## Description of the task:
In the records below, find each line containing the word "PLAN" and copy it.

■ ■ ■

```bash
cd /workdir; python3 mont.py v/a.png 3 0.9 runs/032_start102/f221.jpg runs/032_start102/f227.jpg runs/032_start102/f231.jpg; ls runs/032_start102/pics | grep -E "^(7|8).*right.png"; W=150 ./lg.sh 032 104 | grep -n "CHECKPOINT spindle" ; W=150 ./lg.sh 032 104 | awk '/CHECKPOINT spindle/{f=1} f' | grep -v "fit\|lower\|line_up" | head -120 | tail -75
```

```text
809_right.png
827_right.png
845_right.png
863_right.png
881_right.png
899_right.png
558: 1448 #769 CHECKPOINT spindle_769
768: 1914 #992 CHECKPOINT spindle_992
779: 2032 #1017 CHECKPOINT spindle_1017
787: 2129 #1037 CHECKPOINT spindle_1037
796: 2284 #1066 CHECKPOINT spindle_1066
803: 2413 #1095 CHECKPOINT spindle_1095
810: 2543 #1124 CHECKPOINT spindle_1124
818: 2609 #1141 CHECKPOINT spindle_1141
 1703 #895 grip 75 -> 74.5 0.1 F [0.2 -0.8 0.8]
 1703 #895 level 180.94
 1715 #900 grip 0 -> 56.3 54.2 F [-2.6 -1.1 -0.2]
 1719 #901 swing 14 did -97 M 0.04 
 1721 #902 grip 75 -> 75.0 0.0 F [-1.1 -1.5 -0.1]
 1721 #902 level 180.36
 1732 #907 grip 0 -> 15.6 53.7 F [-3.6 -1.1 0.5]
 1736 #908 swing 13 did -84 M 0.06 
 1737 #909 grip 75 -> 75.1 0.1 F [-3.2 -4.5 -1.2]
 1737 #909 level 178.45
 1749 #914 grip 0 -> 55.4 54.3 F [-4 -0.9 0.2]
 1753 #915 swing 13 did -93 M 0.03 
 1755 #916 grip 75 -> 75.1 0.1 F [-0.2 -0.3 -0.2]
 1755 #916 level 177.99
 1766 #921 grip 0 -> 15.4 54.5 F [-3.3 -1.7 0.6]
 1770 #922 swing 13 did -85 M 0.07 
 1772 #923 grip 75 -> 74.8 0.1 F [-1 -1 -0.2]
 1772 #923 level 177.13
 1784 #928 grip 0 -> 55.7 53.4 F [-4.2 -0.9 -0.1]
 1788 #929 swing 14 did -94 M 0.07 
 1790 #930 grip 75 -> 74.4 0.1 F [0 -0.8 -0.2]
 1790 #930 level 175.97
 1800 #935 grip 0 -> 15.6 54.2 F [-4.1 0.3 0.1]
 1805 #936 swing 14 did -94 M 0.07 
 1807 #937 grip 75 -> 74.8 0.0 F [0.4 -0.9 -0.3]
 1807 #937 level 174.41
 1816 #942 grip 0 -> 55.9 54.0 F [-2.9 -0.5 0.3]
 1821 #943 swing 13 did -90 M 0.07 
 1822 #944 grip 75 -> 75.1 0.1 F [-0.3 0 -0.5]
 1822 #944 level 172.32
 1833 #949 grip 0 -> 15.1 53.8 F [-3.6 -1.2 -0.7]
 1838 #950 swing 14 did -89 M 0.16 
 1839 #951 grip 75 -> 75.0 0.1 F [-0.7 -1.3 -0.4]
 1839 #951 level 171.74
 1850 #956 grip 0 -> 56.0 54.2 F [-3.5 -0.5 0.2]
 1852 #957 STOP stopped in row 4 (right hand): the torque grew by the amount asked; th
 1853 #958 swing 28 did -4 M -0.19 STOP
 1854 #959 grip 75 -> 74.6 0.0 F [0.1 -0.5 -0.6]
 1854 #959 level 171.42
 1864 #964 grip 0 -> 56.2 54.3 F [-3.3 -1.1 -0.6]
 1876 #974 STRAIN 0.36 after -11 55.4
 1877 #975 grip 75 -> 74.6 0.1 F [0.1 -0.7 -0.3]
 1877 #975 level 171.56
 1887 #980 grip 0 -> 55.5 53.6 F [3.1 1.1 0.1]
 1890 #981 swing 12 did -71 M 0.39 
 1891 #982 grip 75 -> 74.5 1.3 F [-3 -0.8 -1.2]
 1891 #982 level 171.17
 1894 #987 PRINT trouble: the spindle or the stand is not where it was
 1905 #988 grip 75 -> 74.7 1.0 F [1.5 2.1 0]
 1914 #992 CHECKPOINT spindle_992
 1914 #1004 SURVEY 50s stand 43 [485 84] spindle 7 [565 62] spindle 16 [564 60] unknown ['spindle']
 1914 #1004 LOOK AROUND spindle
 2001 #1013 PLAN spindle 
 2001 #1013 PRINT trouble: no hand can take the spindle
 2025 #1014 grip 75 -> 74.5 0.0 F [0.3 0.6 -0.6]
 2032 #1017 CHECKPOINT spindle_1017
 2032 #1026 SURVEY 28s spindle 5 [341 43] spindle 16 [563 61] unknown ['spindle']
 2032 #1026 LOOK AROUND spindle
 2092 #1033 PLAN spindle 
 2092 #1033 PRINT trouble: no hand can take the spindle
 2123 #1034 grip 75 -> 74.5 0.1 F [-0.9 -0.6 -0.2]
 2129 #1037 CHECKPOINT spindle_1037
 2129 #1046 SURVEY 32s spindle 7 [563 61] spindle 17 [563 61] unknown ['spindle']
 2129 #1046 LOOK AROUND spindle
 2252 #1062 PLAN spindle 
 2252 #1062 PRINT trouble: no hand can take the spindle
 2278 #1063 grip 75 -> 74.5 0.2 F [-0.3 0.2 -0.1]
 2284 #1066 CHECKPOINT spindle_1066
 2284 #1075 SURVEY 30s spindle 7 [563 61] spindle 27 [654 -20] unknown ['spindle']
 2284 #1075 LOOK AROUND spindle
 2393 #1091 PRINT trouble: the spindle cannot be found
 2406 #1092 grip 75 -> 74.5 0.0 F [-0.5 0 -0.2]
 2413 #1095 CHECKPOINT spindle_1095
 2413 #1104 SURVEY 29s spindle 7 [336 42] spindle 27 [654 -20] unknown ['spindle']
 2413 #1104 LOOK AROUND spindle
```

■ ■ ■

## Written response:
 2001 #1013 PLAN spindle 
 2092 #1033 PLAN spindle 
 2252 #1062 PLAN spindle 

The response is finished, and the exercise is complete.